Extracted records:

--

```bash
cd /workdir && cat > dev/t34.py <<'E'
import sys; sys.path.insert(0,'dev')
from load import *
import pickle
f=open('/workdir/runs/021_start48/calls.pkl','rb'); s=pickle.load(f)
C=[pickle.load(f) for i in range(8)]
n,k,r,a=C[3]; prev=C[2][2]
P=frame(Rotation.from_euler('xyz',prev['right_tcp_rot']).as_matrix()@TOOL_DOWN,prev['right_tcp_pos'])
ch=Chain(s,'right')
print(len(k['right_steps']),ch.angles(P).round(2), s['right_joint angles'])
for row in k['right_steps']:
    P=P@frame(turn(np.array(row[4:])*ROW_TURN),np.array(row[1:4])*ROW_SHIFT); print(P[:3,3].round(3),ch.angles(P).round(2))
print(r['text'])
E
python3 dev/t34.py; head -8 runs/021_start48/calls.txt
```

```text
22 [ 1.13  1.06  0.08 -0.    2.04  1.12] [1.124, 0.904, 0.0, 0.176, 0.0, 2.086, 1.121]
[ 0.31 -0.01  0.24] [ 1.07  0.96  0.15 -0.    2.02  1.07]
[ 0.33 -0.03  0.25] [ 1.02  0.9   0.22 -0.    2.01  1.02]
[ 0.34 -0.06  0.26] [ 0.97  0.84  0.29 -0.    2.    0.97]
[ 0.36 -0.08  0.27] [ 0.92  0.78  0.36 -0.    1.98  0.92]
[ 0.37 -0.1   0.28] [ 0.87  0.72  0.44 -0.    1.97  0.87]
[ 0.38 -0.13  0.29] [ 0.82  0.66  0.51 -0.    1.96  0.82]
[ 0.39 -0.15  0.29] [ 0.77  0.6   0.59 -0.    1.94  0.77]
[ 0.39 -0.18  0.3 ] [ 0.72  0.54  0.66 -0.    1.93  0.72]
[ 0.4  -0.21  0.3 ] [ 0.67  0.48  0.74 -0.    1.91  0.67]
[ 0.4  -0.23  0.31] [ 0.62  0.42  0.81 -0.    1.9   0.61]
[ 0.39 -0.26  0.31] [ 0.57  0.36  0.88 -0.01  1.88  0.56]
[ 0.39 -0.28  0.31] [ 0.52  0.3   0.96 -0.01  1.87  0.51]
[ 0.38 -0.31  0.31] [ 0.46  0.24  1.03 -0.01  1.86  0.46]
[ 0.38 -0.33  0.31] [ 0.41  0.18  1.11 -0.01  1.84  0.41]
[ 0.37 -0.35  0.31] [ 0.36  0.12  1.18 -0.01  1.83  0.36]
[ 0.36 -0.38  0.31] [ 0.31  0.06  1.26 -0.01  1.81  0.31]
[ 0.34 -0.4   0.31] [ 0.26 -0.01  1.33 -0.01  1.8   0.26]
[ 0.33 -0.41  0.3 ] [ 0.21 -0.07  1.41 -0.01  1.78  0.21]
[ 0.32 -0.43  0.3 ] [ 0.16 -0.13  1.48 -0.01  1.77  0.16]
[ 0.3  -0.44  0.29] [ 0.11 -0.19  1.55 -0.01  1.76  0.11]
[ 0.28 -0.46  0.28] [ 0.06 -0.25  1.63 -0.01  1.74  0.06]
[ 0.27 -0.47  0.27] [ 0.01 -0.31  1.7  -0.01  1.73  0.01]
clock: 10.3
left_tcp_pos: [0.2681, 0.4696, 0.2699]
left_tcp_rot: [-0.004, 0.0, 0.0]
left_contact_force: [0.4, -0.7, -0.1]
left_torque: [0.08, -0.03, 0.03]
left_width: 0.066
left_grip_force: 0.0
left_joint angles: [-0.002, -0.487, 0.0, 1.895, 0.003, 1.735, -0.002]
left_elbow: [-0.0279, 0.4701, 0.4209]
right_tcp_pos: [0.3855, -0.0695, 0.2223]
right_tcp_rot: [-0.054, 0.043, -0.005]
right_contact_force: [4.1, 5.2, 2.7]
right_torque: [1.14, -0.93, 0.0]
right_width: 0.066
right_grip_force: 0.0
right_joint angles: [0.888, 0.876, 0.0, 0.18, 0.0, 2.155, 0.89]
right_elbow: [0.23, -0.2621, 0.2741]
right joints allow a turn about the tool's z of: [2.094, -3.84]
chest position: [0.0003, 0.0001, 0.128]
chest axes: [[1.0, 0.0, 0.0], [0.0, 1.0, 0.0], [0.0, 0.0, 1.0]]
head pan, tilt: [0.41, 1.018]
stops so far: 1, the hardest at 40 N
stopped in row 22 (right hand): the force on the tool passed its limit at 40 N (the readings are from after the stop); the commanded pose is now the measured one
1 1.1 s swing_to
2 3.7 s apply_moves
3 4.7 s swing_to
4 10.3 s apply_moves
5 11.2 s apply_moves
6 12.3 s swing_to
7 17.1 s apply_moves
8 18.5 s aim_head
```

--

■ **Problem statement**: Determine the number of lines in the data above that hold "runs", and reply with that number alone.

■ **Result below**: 2